We cannot think it. For the belief and assertion are absolutely without trace of dissent within the Christian body, and that body was in the first instance composed entirely of the very persons who had known and followed Christ before the Crucifixion. If some of the original twelve had remained aloof and disputed the reappearances of Christ, is it possible that no trace of such dissension should appear in the Epistles of St. Paul? Paul differed widely enough from those who were Apostles before him, and his language concerning them is occasionally that of ill-concealed contempt and hatred rather than of affection; but is there a word or hint which would seem to indicate that a single one of those who had the best means of knowing doubted the Resurrection? There is nothing of the kind; on the contrary, whatever we find is such as to make us feel perfectly sure that none of them DID doubt it. Is it then possible that this unanimity should have sprung from the original hallucinations of a small minority? True--it is plain from the Epistle to the Corinthians that there were some of Paul's contemporaries who denied the Resurrection. But who were they? We should expect that many among the more educated Gentile converts would throw doubt upon so stupendous a miracle, but is there anything which would point in the direction of these doubts having been held within the original body of those who said that they had seen Christ alive? By the eleven, or by the five hundred who saw him at once? There is not one single syllable. Those who heard the story second-hand would doubtless some of them attempt to explain away its miraculous character, but if it had been founded on hallucination it is not from these alone that the doubts would have come.

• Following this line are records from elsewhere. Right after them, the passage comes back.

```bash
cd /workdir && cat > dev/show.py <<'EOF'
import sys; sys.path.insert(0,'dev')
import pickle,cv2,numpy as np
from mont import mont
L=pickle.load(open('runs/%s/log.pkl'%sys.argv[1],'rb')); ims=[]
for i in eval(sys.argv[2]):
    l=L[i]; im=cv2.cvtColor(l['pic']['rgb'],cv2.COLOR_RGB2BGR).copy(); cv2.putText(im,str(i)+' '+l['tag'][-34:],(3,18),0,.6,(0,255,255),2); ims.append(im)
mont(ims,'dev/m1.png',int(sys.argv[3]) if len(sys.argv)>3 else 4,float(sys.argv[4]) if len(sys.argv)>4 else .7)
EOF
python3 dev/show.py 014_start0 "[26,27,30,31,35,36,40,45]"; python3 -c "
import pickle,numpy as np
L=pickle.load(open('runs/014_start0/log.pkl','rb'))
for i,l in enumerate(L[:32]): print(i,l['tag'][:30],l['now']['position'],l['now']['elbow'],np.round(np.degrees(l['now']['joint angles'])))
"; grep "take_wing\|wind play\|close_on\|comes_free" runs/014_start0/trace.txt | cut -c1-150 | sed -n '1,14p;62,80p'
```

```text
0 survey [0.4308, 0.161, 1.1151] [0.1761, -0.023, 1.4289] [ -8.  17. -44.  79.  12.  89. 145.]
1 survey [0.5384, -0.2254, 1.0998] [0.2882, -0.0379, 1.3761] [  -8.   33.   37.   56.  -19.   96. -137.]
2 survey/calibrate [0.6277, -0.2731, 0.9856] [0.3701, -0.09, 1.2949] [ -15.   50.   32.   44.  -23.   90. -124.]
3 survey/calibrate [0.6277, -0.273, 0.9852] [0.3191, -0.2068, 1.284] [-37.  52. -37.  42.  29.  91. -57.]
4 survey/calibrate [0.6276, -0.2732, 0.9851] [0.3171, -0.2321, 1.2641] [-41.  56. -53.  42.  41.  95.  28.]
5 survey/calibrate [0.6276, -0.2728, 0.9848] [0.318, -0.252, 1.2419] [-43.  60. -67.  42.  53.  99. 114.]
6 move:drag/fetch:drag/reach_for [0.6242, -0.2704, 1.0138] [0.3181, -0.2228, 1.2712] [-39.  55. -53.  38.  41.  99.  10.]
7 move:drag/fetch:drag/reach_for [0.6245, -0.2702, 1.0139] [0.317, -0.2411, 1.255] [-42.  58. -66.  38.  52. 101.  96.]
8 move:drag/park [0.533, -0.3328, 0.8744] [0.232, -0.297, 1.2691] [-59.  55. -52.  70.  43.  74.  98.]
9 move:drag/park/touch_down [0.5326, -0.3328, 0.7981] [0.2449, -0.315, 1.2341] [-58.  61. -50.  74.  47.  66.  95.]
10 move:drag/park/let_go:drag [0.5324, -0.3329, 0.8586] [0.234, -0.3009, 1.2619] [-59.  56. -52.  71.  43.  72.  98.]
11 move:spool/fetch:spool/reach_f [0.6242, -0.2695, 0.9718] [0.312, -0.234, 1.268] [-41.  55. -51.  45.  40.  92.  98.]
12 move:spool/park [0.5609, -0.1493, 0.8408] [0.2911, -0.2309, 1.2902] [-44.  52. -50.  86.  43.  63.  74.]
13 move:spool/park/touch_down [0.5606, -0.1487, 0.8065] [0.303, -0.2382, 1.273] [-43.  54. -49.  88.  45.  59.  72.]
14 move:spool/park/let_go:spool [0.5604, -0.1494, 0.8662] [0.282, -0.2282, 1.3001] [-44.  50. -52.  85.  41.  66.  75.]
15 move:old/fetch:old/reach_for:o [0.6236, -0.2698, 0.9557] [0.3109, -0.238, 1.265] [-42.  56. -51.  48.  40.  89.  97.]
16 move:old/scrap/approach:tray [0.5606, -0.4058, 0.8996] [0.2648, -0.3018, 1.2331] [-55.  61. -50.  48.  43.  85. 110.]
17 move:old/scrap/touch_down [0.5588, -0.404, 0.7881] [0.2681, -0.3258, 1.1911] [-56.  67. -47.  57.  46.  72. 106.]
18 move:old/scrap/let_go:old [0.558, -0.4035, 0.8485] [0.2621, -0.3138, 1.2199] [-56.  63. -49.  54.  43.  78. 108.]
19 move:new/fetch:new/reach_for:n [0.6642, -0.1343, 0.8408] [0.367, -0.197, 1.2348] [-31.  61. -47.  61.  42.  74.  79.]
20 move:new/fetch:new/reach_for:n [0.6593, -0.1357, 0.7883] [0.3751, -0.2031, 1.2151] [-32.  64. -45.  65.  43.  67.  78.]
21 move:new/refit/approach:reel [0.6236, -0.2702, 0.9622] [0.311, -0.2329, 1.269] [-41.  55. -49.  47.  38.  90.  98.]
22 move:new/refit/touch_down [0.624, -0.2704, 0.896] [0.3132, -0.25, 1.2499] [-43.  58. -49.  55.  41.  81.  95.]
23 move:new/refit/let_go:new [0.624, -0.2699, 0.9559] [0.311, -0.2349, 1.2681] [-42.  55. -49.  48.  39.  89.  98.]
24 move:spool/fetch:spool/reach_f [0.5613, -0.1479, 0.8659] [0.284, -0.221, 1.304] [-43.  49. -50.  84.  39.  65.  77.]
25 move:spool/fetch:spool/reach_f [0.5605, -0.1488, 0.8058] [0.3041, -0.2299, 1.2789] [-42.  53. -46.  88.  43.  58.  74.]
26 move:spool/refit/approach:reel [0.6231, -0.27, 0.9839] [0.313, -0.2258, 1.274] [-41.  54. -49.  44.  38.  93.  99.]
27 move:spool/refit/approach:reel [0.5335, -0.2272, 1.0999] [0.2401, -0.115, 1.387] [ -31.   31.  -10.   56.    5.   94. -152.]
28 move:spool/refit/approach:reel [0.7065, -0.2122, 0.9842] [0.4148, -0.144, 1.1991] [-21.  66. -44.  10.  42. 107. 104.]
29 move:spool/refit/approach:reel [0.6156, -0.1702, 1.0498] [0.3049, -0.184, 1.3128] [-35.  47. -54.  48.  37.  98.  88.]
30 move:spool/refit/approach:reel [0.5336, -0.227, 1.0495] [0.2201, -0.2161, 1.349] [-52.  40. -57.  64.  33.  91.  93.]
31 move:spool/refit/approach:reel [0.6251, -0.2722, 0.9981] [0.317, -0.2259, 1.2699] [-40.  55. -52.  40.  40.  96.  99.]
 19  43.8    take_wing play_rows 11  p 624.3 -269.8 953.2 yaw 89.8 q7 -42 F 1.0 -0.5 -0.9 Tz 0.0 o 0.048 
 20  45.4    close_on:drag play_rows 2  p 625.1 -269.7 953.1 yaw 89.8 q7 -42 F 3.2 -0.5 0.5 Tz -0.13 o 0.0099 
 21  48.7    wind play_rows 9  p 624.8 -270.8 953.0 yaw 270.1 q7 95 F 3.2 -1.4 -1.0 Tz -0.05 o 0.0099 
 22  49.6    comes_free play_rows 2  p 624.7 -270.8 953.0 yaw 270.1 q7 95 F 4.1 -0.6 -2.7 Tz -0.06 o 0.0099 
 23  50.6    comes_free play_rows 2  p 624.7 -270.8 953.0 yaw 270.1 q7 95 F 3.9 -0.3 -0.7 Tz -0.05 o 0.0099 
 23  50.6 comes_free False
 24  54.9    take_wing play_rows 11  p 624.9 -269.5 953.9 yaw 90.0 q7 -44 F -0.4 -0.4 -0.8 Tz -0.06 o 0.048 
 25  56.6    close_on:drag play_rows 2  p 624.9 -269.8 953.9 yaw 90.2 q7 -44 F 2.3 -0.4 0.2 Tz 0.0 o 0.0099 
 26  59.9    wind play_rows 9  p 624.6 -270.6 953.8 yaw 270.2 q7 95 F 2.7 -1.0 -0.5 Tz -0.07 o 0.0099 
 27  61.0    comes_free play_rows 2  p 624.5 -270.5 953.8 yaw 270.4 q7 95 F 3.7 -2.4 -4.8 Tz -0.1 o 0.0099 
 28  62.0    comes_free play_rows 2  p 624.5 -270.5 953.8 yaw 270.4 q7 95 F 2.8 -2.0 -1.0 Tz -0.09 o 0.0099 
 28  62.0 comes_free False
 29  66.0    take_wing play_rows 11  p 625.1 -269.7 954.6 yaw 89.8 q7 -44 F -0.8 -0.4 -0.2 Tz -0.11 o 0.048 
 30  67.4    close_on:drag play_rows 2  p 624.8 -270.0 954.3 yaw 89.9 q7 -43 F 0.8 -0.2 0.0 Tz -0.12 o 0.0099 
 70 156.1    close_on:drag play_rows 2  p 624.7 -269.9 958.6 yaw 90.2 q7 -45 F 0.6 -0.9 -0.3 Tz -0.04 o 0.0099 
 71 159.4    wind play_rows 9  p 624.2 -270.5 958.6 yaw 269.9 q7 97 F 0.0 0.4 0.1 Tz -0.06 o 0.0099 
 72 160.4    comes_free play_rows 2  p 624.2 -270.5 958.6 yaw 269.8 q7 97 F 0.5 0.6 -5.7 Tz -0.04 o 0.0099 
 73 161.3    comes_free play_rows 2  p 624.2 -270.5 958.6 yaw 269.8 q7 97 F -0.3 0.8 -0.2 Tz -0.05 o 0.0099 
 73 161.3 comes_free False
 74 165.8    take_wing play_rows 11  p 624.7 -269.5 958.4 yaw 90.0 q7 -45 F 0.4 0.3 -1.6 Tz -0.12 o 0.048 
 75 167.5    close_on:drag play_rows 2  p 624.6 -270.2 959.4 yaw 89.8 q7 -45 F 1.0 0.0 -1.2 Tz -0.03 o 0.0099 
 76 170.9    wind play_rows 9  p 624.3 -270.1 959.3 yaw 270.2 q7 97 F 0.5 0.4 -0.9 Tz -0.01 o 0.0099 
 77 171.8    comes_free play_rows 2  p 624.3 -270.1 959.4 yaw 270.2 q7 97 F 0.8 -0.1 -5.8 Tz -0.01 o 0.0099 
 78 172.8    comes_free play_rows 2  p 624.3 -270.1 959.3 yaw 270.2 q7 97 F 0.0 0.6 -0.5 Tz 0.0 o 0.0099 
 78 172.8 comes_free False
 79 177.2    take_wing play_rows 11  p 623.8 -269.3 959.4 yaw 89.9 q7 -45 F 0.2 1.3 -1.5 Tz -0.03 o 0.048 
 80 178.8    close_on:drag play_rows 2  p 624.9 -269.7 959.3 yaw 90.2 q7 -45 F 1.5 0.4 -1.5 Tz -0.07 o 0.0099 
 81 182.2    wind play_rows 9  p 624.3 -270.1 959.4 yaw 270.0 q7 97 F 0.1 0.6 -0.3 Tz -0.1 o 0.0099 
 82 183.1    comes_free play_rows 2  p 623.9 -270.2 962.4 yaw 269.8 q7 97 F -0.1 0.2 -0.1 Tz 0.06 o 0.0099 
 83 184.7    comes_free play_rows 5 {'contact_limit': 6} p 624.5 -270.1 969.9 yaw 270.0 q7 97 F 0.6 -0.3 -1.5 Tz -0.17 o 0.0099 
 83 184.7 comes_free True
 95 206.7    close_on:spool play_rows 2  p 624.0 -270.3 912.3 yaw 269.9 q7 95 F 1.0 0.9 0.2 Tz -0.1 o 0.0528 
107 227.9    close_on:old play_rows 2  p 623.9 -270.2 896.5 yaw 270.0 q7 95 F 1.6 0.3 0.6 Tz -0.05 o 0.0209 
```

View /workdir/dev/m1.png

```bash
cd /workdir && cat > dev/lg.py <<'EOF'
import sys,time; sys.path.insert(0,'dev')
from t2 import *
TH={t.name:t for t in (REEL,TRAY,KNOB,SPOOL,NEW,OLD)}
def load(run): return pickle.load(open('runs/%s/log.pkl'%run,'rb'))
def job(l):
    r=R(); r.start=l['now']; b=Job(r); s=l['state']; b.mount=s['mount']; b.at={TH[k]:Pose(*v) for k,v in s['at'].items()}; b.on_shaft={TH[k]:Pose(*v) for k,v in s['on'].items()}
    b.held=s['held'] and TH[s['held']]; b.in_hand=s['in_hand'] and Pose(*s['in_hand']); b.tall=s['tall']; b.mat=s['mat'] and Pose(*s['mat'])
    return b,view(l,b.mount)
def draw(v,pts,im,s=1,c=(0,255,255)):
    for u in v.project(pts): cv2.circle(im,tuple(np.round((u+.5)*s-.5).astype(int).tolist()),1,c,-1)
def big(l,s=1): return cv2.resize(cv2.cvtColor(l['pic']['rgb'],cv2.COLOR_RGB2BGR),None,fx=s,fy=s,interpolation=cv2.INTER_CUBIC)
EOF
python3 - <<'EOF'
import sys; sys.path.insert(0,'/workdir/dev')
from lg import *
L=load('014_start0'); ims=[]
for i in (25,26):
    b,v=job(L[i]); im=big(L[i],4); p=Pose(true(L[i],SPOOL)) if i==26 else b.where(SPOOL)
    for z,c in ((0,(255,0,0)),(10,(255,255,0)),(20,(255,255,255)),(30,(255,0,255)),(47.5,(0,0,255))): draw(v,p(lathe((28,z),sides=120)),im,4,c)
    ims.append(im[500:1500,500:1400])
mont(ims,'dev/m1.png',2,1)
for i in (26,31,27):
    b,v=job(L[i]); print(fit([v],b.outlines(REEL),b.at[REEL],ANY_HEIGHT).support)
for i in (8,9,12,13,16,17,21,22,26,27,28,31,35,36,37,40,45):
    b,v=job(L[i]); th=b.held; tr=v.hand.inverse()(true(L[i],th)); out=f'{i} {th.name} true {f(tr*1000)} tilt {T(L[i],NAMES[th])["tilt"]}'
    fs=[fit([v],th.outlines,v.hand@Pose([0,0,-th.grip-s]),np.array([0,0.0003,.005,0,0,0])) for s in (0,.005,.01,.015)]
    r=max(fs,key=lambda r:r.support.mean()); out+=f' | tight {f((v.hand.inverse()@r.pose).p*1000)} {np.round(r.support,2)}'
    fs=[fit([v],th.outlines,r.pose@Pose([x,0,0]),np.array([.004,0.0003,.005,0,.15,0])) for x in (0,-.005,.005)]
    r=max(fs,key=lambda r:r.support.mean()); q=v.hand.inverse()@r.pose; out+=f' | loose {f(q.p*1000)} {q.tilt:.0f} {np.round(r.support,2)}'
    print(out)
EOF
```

Something is imperatively demanded in order to account for the intensity of conviction manifested by the earliest Christians shortly after the Crucifixion; for until that time they were far from being firmly convinced, and the Crucifixion was the very last thing to have convinced them. Given (to speak of our Lord as he must probably appear to Strauss) an unusually gifted teacher of a noble and beautiful character: given also, a small body of adherents who were inclined to adopt him as their master and to regard him as the coming liberator, but who were nevertheless far from settled in their conviction: given such a man and such followers: the teacher is put to a shameful death about two years after they had first known him, and the followers forsake him instantly: surely without his reappearing in some way upon the scene they would have concluded that their doubts had been right and their hopes without foundation: but if he reappeared, their faith would, for the first time, become intense, all-absorbing. Surely also they might be trusted to know whether they had really seen their master return to them or not, and not to sacrifice themselves in every way, and spend their whole lives in bearing testimony to pure hallucination?

There is one other point on which a few words will be necessary, before we proceed to the arguments in favour of the objective character of Christ's Resurrection as derivable from the conversion and testimony of St. Paul. It is this. Strauss and those who agree with him will perhaps maintain that the Apostles were in truth wholly devoted to Christ before the Crucifixion, but that the Evangelists have represented them as being only half-hearted, in order to heighten the effect of their subsequent intense devotion. But this looks like falling into the very error which Rationalists condemn most loudly when it comes from so-called orthodox writers. They complain, and with too much justice, that our apologists have made "anything out of anything." Yet if the Apostles were not unsteadfast, and did not desert their master in his hour of peril, and if all the accounts of Christ's reappearances are the creations of disordered fancy, we may as well at once declare the Evangelists to be worthless as historians, and had better give up all attempt at the construction of history with their assistance. We cannot take whatever we wish, and leave whatever we wish, and alter whatever we wish. If we admit that upon the whole the Gospel writings or at any rate the first three Gospels, contain a considerable amount of historic matter, we should also arrive at some general principles by which we will consistently abide in separating the historic from the unhistoric. We cannot deal with them arbitrarily, accepting whatever fits in with our fancies, and rejecting whatever is at variance with them.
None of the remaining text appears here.